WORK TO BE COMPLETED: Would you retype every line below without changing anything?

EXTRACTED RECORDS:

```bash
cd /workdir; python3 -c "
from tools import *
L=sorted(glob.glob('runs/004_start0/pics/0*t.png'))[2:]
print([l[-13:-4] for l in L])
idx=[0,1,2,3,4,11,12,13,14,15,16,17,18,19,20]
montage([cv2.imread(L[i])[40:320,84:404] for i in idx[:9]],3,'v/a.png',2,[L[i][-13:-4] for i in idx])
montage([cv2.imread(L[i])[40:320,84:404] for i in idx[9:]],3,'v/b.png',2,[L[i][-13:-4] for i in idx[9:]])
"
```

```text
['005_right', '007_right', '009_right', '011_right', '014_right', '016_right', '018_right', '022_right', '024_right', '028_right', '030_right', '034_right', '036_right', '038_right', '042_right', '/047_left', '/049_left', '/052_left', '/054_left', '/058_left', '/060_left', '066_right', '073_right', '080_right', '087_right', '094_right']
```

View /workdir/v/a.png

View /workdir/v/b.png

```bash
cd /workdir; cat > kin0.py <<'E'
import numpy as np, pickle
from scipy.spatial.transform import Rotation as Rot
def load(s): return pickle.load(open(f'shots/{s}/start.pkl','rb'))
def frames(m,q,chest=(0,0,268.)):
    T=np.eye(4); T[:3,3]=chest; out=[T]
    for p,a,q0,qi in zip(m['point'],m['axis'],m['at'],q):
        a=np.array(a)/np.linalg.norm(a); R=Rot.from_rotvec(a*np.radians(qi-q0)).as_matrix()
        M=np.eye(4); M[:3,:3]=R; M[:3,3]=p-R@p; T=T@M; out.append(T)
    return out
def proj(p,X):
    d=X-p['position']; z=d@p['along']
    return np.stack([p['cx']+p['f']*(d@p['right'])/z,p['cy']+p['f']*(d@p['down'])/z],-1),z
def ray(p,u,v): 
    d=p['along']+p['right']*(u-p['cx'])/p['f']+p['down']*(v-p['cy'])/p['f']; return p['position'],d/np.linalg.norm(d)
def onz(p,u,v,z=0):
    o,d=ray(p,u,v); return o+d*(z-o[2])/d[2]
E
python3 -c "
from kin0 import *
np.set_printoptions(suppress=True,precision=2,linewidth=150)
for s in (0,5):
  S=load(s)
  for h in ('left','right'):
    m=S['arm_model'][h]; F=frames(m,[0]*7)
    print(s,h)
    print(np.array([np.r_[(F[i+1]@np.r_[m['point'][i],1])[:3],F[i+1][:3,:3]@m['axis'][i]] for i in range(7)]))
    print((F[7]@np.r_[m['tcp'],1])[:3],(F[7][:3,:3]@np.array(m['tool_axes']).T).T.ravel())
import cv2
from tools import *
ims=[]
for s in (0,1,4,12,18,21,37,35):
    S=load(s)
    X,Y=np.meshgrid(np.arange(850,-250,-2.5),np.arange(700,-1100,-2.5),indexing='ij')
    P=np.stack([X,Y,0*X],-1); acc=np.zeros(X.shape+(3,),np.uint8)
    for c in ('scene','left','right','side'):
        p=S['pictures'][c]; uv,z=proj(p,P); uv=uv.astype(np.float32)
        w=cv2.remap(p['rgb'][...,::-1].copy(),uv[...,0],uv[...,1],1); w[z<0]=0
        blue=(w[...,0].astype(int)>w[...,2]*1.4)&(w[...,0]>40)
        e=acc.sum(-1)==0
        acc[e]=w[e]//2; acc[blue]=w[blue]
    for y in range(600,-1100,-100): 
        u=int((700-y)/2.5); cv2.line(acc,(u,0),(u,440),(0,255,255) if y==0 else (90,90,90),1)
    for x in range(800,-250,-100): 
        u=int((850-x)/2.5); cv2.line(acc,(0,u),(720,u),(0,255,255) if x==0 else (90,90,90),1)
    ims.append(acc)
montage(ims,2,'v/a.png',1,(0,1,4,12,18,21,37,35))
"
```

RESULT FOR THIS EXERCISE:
```bash
cd /workdir; python3 -c "
from tools import *
L=sorted(glob.glob('runs/004_start0/pics/0*t.png'))[2:]
print([l[-13:-4] for l in L])
idx=[0,1,2,3,4,11,12,13,14,15,16,17,18,19,20]
montage([cv2.imread(L[i])[40:320,84:404] for i in idx[:9]],3,'v/a.png',2,[L[i][-13:-4] for i in idx])
montage([cv2.imread(L[i])[40:320,84:404] for i in idx[9:]],3,'v/b.png',2,[L[i][-13:-4] for i in idx[9:]])
"
```

```text
['005_right', '007_right', '009_right', '011_right', '014_right', '016_right', '018_right', '022_right', '024_right', '028_right', '030_right', '034_right', '036_right', '038_right', '042_right', '/047_left', '/049_left', '/052_left', '/054_left', '/058_left', '/060_left', '066_right', '073_right', '080_right', '087_right', '094_right']
```

View /workdir/v/a.png

View /workdir/v/b.png

```bash
cd /workdir; cat > kin0.py <<'E'
import numpy as np, pickle
from scipy.spatial.transform import Rotation as Rot
def load(s): return pickle.load(open(f'shots/{s}/start.pkl','rb'))
def frames(m,q,chest=(0,0,268.)):
    T=np.eye(4); T[:3,3]=chest; out=[T]
    for p,a,q0,qi in zip(m['point'],m['axis'],m['at'],q):
        a=np.array(a)/np.linalg.norm(a); R=Rot.from_rotvec(a*np.radians(qi-q0)).as_matrix()
        M=np.eye(4); M[:3,:3]=R; M[:3,3]=p-R@p; T=T@M; out.append(T)
    return out
def proj(p,X):
    d=X-p['position']; z=d@p['along']
    return np.stack([p['cx']+p['f']*(d@p['right'])/z,p['cy']+p['f']*(d@p['down'])/z],-1),z
def ray(p,u,v): 
    d=p['along']+p['right']*(u-p['cx'])/p['f']+p['down']*(v-p['cy'])/p['f']; return p['position'],d/np.linalg.norm(d)
def onz(p,u,v,z=0):
    o,d=ray(p,u,v); return o+d*(z-o[2])/d[2]
E
python3 -c "
from kin0 import *
np.set_printoptions(suppress=True,precision=2,linewidth=150)
for s in (0,5):
  S=load(s)
  for h in ('left','right'):
    m=S['arm_model'][h]; F=frames(m,[0]*7)
    print(s,h)
    print(np.array([np.r_[(F[i+1]@np.r_[m['point'][i],1])[:3],F[i+1][:3,:3]@m['axis'][i]] for i in range(7)]))
    print((F[7]@np.r_[m['tcp'],1])[:3],(F[7][:3,:3]@np.array(m['tool_axes']).T).T.ravel())
import cv2
from tools import *
ims=[]
for s in (0,1,4,12,18,21,37,35):
    S=load(s)
    X,Y=np.meshgrid(np.arange(850,-250,-2.5),np.arange(700,-1100,-2.5),indexing='ij')
    P=np.stack([X,Y,0*X],-1); acc=np.zeros(X.shape+(3,),np.uint8)
    for c in ('scene','left','right','side'):
        p=S['pictures'][c]; uv,z=proj(p,P); uv=uv.astype(np.float32)
        w=cv2.remap(p['rgb'][...,::-1].copy(),uv[...,0],uv[...,1],1); w[z<0]=0
        blue=(w[...,0].astype(int)>w[...,2]*1.4)&(w[...,0]>40)
        e=acc.sum(-1)==0
        acc[e]=w[e]//2; acc[blue]=w[blue]
    for y in range(600,-1100,-100): 
        u=int((700-y)/2.5); cv2.line(acc,(u,0),(u,440),(0,255,255) if y==0 else (90,90,90),1)
    for x in range(800,-250,-100): 
        u=int((850-x)/2.5); cv2.line(acc,(0,u),(720,u),(0,255,255) if x==0 else (90,90,90),1)
    ims.append(acc)
montage(ims,2,'v/a.png',1,(0,1,4,12,18,21,37,35))
"
```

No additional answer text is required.